The Tip Jar: Nakia Swinton, VICE Media Communications Assistant

Tip Jar

You know the drill, folks! This week’s Tip Jar features media savvy superstar Nakia Swinton.

nakia2You’re currently a Communications Assistant at VICE Media. What types of responsibilities do you have with this position?

I mostly work with VICE’s digital channels and VICE Magazine. When one of the channels has an interesting story or video I contact writers (depending on the subject) and ask them to write about VICE’s content so the company can receive press. I also set up interviews for our writers on mostly radio and sometimes television. I assist at company events and ask writers to attend as well as being the intern supervisor for the department.

What do you like most about the work you’re doing?

I’ve always wanted to work in media so I am super excited I received that opportunity right out of college. I like working with different people in the company and understanding their roles such as the writers, editors and publishers. I also enjoy having a chance to look at the content before it becomes live.

Where did you intern during your college years and what did you learn?

My first internship was with the programming department at BET where I learned a lot about ratings and the importance of competitors’ schedule and a target audience. I then interned with Diversity & Inclusion at NBCUniversal where I learned a lot about internal employee programs for inclusion. My senior year I interned at a music public relations company called Press Here Publicity and the communications department at VH1. Those internships taught me a lot about the PR world, working with talent, writing press releases and pitches and the difference between doing press for TV and music.

You were also a DJ and host for your college radio show “Overnight Delight.” What was that experience like?

That was probably the best decision I made in college. I joined the radio station my first week of school and had my own show as a freshman and for four years of my college career. My radio show helped me land my first internship at BET, which led to all my other opportunities. I also met my best friends at radio and I got to do a show with them once a week, which was great. The show helped me on my producing and hosting skills as well as interviewing with local artists.


Who was the coolest person you spoke with?
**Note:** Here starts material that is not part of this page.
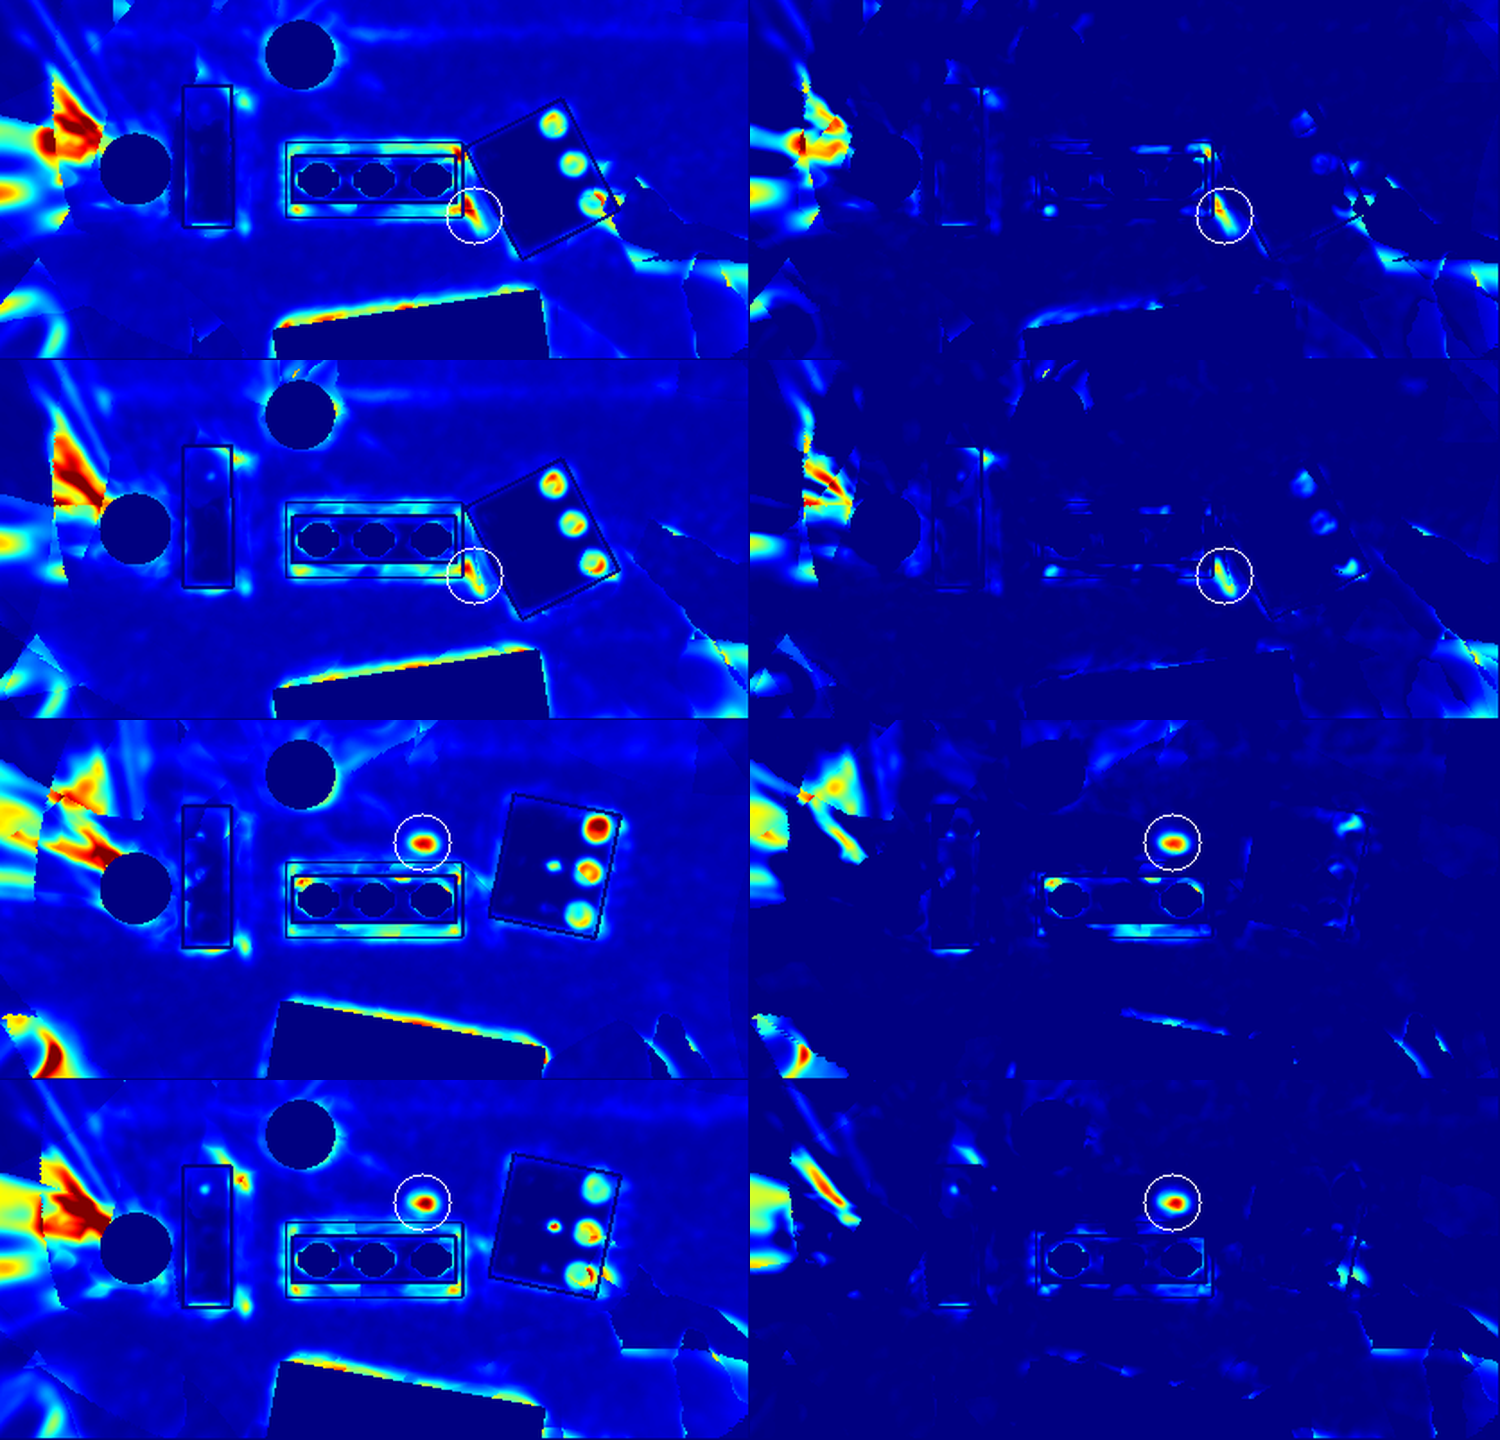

I got the opportunity to work with a lot of different underground artists in the North Jersey area with radio. The coolest one I spoke with is a rapper named Shwiggy. He is super talented and he was on the show multiple times and dropped one of his mixtapes live on air.

What professional experience or moment are you most proud of thus far?

The professional moment I am most proud of is landing a media job before graduation because so many people made it seem like it was impossible. I actually started working at VICE before I graduated and still managed to graduate cum laude.

Where do you see yourself going from here?

I either see myself working in the government or in a more creative role within the industry such as producing or programming.

Do you have other hobbies or passions?

My hobbies include doing pilates, going to comedy clubs, freelance writing, hanging out with my friends and family and of course getting a chance to watch TV. My passion is to work with the media and the government to get people educated on important issues and truly make a difference in the world.

What advice can you offer young professionals trying to pursue media careers after college?

My advice would be to take advantage of every opportunity you have in college as well as network as much as you can. A lot of students don’t understand that the media industry is very competitive and is mostly about your experience and whom you know. You can also stand out by doing simple things like tailoring your resume and cover letter to the job, arriving on time and sending a thank you email after your interview. It’s surprising to see how many students don’t do simple things.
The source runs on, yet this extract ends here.